Again, to study dark energy we need to go into space, sooner or later. Some of the work of surveying the universe can be done with terrestrial telescopes, but the findings of such surveys will have to be corroborated and supplemented by telescopes in orbit, as we will see below. This means that to have much of a chance to come up with a fundamental explanation of the universe we need to do space science. Some physicists still hope that in the new particle accelerators, which will produce very high energies, violent collisions will yield some dark matter particles. And, who knows, their hopes may perchance be realized, but since we do not know what dark matter is, those physicists sound a bit too optimistic. And even then we would still have the even bigger puzzle of dark energy.

To do away with the problem of Dark Energy, some physicists have proposed to replace the Theory of General Relativity with another theory in which gravity is not a constant. This hypothesis, which is rejected by most physicists, would of course represent a radical transformation of fundamental physics brought about by space astronomy and physics. Either way, space science should receive significant credit for the serendipity that will result from the soon-to-be new physics.


Let us begin our discussion of Claim (1) by remembering that the connection with astrophysics has been a trademark of modern physical science from its inception and throughout most of its history.

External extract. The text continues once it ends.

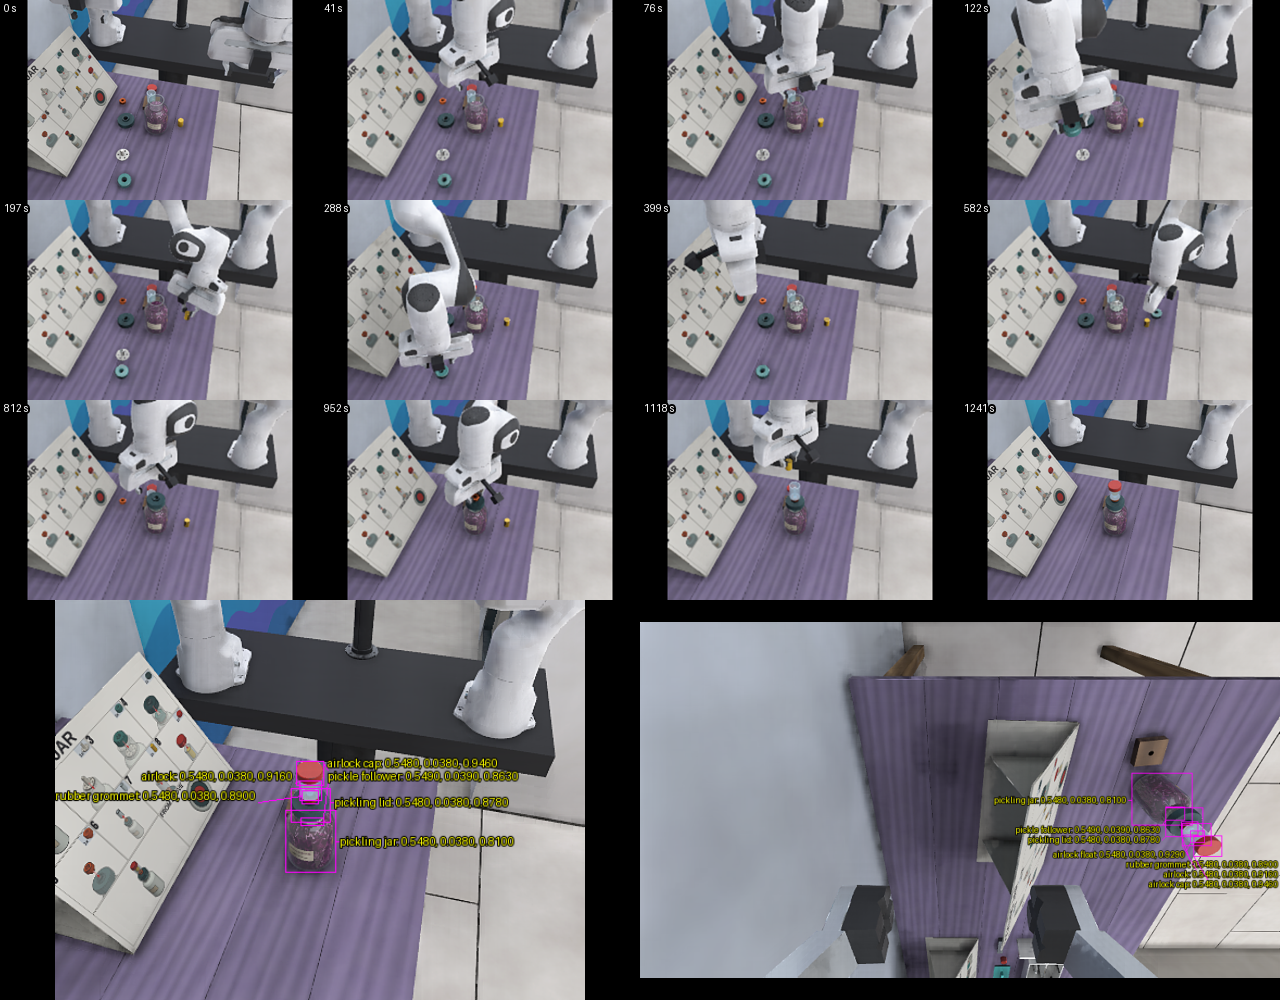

Although it is well known that Copernicus proposed that the sun and not the Earth was at the center of the universe, his motivation is not so well understood. It was not that his system could account for the position of the planets clearly better than the Ptolemaic system, for even Copernicus acknowledged that the matter was not settled. Nor was it obvious either, in spite of the claims by Pierre Duhem and others, that his system was vastly simpler. It is true that the Ptolemaic system employed a variety of mechanisms--epicycles, eccentrics, deferents, equants--to account for the paths of the planets, but with the exception of the equant so did the Copernican system. (See figures).[1] The difference was that the Ptolemaic system often had alternative combinations of such mechanisms for different aspects of the behavior of the same planet. This would seem outrageous to someone weaned on the notion that only one such mechanism could be correct. But the mere talk of correctness assumes that we can inquire about the real nature of the heavens.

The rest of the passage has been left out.